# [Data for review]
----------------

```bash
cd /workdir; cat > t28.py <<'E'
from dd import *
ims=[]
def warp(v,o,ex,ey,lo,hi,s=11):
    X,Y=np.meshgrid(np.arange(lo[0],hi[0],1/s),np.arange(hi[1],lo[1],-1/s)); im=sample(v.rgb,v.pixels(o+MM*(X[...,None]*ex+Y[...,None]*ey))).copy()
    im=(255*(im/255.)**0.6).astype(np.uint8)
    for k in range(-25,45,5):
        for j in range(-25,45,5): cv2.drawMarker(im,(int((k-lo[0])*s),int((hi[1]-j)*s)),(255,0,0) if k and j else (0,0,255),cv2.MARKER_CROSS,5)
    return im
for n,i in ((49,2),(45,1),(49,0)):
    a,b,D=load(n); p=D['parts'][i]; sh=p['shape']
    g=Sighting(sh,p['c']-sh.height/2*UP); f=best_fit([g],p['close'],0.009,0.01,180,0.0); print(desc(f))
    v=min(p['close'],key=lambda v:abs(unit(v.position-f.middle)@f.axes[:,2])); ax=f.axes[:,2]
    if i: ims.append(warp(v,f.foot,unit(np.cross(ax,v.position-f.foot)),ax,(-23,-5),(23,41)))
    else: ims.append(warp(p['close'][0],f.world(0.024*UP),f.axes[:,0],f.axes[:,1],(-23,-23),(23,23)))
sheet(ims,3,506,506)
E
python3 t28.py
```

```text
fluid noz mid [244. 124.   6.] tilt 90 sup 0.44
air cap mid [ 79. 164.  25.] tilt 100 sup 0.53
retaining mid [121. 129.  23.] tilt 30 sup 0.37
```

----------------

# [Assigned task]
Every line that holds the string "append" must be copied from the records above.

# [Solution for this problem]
    if i: ims.append(warp(v,f.foot,unit(np.cross(ax,v.position-f.foot)),ax,(-23,-5),(23,41)))
    else: ims.append(warp(p['close'][0],f.world(0.024*UP),f.axes[:,0],f.axes[:,1],(-23,-23),(23,23)))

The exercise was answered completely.